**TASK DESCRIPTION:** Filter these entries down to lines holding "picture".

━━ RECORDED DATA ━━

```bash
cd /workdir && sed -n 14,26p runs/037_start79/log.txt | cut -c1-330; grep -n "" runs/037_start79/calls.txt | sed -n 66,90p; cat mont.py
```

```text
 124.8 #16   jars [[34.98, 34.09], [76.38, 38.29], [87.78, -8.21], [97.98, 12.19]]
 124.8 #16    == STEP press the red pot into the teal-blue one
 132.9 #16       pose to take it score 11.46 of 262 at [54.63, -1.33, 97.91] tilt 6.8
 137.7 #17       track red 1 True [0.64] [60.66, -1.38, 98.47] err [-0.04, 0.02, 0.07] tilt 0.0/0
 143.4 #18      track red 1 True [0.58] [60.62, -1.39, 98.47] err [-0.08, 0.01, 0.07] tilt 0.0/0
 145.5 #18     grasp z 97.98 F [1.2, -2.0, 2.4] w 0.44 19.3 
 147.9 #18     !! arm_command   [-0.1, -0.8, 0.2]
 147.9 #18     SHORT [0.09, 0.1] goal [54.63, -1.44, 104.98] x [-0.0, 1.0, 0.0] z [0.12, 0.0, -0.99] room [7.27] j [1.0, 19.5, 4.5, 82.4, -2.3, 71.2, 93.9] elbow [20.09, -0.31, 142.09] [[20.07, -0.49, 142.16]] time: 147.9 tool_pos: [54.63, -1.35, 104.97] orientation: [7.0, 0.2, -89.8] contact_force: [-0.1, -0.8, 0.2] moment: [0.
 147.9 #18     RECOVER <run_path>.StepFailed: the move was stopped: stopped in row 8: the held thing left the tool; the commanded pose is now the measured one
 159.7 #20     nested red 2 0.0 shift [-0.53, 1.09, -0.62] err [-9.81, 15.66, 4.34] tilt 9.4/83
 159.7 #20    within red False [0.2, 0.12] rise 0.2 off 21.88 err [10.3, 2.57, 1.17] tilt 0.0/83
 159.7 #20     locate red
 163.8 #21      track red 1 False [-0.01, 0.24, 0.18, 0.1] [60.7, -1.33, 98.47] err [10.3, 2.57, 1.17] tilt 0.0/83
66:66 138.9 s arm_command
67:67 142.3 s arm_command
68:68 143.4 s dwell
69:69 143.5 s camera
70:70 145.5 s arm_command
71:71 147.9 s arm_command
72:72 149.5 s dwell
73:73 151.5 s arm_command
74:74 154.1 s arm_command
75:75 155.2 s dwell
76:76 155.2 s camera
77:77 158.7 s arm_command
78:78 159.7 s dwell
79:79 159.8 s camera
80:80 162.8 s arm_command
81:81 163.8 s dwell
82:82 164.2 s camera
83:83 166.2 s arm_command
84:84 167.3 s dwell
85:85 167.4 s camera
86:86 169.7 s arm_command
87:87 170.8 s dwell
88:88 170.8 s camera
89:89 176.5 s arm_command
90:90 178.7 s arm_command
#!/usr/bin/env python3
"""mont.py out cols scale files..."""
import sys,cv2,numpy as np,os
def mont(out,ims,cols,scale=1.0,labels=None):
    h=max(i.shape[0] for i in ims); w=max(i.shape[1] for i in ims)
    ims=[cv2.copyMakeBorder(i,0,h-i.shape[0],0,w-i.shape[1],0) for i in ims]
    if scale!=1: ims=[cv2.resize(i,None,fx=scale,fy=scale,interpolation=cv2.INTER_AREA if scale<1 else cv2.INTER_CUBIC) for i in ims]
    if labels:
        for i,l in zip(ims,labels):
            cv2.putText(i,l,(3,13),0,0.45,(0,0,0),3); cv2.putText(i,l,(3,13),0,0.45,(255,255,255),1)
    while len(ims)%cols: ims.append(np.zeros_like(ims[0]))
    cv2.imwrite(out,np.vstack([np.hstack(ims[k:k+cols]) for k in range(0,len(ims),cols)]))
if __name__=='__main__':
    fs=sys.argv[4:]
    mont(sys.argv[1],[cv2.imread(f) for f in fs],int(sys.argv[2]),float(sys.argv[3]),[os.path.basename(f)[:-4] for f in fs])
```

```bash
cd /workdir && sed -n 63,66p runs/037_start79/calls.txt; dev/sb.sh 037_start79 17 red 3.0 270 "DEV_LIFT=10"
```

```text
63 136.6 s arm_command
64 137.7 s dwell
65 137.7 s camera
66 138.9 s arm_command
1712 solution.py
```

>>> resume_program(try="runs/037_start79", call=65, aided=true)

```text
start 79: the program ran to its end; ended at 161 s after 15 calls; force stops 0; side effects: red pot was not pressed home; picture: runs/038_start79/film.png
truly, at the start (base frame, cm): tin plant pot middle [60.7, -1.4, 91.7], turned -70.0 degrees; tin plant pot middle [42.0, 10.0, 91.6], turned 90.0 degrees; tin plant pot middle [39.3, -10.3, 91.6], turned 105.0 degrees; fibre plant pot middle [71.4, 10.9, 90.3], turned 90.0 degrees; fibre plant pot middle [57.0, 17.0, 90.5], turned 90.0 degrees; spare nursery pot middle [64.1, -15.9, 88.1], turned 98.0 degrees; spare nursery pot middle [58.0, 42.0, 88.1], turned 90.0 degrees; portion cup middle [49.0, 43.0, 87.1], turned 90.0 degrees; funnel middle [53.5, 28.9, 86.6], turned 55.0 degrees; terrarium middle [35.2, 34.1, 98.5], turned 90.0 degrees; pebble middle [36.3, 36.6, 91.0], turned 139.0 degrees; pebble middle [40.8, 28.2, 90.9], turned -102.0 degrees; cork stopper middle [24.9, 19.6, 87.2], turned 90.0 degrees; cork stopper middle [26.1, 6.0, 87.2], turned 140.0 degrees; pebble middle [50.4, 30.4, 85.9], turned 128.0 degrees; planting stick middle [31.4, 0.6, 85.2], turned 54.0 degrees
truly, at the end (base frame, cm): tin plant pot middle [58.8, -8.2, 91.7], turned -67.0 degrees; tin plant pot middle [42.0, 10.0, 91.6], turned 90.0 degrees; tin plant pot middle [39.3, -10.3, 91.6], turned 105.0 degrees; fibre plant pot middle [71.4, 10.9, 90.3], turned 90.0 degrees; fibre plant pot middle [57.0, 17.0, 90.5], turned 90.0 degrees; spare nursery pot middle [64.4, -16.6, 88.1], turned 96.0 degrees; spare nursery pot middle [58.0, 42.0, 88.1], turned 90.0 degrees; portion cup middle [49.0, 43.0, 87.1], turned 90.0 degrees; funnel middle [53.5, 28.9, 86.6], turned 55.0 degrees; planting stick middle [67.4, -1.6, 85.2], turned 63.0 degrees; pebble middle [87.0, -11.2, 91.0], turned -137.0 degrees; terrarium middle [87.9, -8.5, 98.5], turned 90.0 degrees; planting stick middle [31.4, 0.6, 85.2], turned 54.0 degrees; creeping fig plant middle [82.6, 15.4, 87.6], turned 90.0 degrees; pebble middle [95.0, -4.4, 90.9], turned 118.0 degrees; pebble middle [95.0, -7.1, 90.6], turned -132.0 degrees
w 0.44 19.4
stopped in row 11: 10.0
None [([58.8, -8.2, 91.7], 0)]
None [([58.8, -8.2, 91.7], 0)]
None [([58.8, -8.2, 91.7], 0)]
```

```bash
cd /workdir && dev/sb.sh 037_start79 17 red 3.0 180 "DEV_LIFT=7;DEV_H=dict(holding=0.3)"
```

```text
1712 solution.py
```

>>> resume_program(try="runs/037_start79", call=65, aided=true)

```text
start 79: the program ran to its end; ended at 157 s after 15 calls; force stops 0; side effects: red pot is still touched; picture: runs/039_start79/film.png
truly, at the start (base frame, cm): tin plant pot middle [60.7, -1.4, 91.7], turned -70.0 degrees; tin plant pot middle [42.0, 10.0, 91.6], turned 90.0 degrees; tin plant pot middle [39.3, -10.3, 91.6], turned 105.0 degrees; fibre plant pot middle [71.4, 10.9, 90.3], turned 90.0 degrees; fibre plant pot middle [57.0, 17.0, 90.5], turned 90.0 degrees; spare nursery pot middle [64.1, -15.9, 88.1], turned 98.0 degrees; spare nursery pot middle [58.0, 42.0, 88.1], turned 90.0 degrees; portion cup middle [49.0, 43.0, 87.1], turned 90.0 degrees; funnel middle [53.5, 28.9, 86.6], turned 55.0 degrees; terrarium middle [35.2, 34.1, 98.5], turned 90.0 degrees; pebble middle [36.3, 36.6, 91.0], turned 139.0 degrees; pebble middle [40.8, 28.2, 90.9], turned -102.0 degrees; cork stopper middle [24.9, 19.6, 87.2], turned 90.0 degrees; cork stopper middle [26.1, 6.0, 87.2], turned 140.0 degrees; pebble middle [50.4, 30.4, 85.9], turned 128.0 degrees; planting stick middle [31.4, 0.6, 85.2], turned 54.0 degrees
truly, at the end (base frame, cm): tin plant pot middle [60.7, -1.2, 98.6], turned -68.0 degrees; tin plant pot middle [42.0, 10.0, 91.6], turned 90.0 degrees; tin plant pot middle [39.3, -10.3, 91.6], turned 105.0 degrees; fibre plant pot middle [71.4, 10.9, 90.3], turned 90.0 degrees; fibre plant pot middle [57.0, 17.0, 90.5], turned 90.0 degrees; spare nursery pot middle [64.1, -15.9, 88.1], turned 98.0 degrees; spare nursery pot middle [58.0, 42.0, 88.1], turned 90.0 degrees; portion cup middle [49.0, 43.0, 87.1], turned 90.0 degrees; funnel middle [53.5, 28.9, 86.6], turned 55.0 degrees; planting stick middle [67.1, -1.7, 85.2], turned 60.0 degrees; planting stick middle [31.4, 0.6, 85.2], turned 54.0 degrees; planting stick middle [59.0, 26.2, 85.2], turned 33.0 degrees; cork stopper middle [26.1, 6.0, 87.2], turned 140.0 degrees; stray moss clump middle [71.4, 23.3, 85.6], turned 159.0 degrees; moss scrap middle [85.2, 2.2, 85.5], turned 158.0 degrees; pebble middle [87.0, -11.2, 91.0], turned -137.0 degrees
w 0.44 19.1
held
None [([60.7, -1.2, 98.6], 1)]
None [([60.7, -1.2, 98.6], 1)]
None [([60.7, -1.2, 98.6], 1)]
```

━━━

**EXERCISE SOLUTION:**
start 79: the program ran to its end; ended at 161 s after 15 calls; force stops 0; side effects: red pot was not pressed home; picture: runs/038_start79/film.png
start 79: the program ran to its end; ended at 157 s after 15 calls; force stops 0; side effects: red pot is still touched; picture: runs/039_start79/film.png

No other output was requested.